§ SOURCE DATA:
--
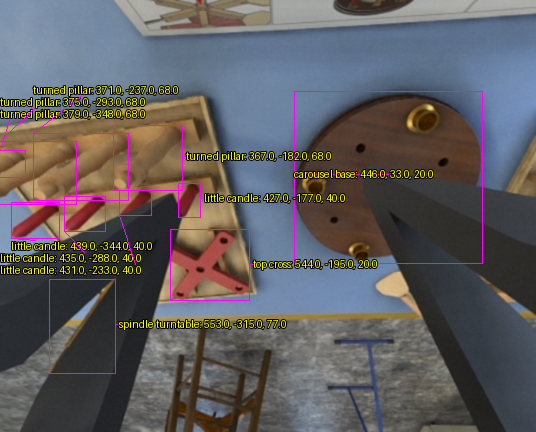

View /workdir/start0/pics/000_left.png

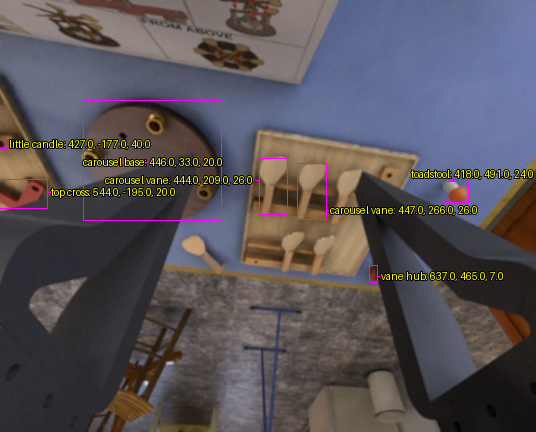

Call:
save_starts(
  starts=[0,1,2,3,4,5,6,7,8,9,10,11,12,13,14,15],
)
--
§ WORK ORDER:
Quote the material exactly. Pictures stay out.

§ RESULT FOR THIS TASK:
View /workdir/start0/pics/000_left.png


Call:
save_starts(
  starts=[0,1,2,3,4,5,6,7,8,9,10,11,12,13,14,15],
)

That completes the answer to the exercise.